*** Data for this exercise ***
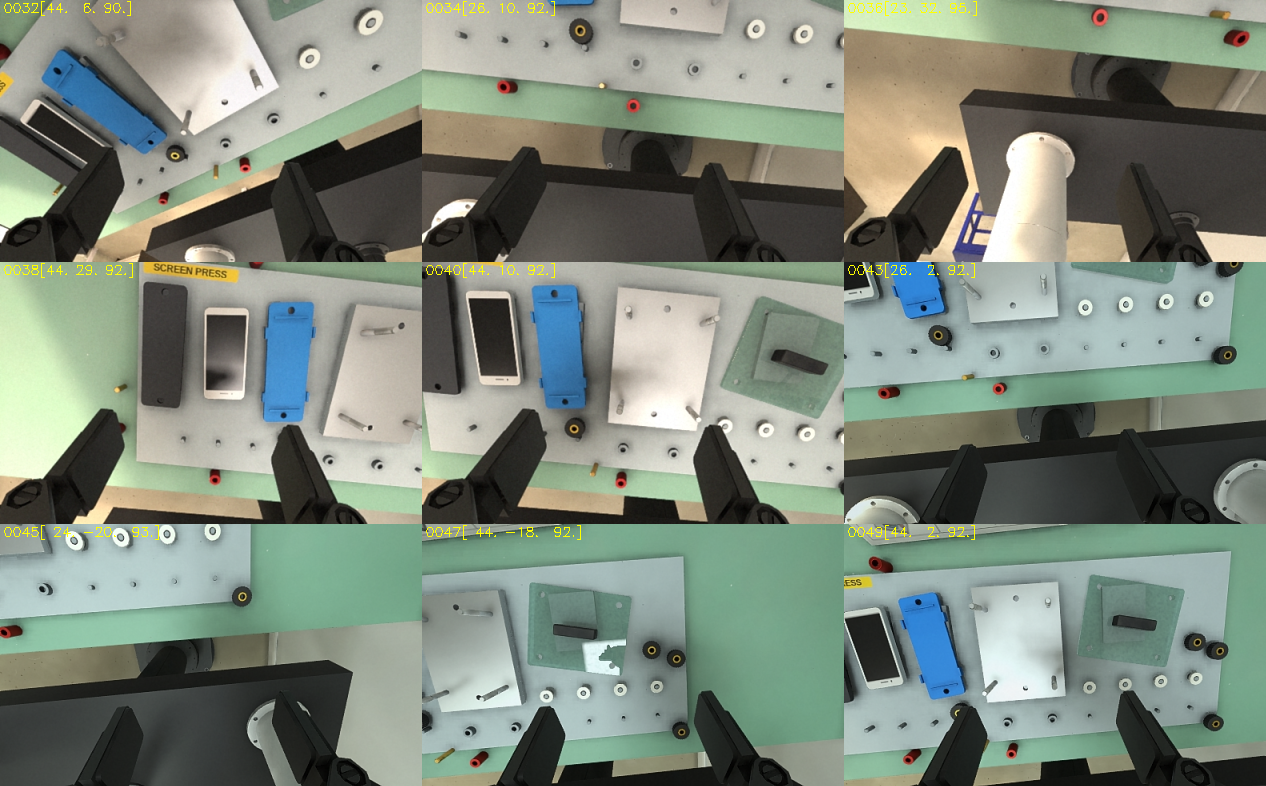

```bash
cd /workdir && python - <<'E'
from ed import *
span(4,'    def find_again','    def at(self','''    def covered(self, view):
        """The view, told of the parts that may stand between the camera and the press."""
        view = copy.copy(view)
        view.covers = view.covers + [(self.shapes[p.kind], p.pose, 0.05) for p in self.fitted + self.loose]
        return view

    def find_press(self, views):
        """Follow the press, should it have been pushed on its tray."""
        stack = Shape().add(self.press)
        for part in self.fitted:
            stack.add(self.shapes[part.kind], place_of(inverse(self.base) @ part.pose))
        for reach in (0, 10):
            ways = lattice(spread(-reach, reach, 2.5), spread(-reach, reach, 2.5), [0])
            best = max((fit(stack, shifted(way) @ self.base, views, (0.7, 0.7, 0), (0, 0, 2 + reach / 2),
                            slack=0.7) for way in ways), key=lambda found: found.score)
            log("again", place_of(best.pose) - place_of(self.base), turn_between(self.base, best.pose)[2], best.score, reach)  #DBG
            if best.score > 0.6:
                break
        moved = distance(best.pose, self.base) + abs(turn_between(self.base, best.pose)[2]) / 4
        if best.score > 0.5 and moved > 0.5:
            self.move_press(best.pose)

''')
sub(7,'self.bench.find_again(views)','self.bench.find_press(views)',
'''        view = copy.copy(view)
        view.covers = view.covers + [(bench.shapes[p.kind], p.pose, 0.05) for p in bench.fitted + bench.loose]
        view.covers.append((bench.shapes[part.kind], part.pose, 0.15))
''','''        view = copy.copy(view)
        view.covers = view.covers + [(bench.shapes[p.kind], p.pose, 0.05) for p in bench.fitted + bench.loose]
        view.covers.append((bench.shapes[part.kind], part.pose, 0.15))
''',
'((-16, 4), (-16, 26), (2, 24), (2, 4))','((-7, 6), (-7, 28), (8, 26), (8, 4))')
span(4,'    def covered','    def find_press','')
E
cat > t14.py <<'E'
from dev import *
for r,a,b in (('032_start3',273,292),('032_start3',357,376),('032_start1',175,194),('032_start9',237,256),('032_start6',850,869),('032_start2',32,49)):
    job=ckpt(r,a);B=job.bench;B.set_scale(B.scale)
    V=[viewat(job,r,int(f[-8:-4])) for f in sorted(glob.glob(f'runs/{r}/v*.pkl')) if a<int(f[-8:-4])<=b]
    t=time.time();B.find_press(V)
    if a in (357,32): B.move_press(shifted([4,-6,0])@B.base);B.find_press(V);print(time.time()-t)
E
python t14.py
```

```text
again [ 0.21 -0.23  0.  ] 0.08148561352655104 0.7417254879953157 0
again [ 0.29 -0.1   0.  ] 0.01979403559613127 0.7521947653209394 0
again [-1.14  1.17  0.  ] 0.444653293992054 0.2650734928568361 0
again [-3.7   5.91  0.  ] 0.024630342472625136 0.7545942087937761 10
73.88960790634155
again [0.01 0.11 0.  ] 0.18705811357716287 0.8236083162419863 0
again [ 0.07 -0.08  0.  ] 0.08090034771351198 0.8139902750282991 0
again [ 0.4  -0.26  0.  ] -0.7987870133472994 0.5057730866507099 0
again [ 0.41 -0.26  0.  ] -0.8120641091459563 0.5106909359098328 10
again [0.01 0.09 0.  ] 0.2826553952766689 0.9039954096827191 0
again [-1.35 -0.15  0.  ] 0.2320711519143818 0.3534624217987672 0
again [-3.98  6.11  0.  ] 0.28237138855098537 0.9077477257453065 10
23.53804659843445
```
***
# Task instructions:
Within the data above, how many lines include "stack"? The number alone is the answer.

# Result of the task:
3